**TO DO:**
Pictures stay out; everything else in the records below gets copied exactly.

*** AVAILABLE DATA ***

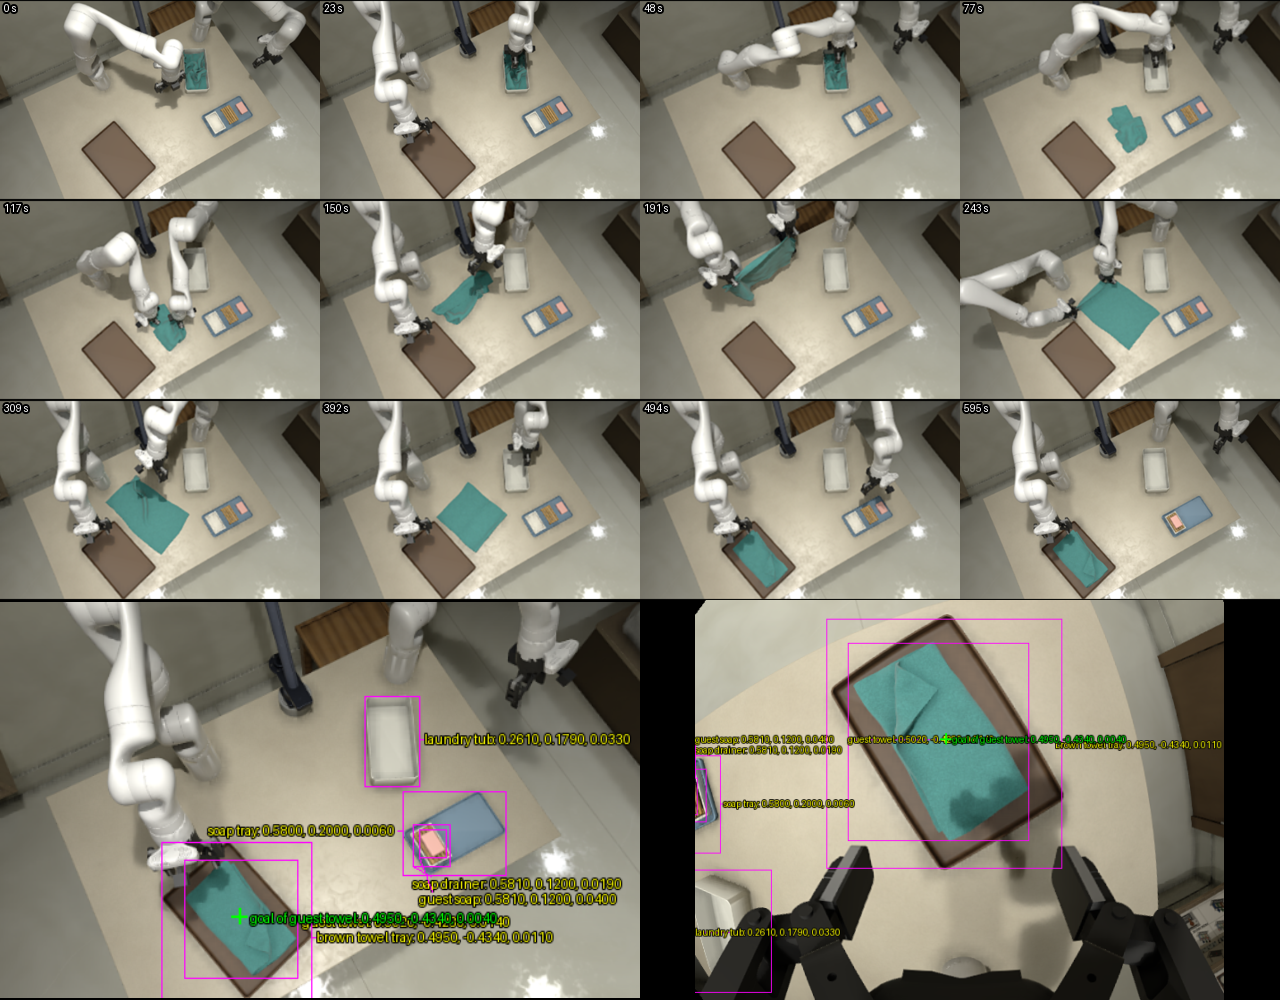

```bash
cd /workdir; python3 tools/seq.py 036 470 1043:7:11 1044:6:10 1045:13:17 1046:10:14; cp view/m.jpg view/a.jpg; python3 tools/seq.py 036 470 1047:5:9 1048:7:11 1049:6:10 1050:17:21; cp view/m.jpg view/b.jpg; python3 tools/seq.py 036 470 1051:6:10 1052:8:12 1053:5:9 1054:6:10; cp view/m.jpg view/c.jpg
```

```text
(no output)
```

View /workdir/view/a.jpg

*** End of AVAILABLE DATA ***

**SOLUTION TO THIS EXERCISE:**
```bash
cd /workdir; python3 tools/seq.py 036 470 1043:7:11 1044:6:10 1045:13:17 1046:10:14; cp view/m.jpg view/a.jpg; python3 tools/seq.py 036 470 1047:5:9 1048:7:11 1049:6:10 1050:17:21; cp view/m.jpg view/b.jpg; python3 tools/seq.py 036 470 1051:6:10 1052:8:12 1053:5:9 1054:6:10; cp view/m.jpg view/c.jpg
```

```text
(no output)
```

View /workdir/view/a.jpg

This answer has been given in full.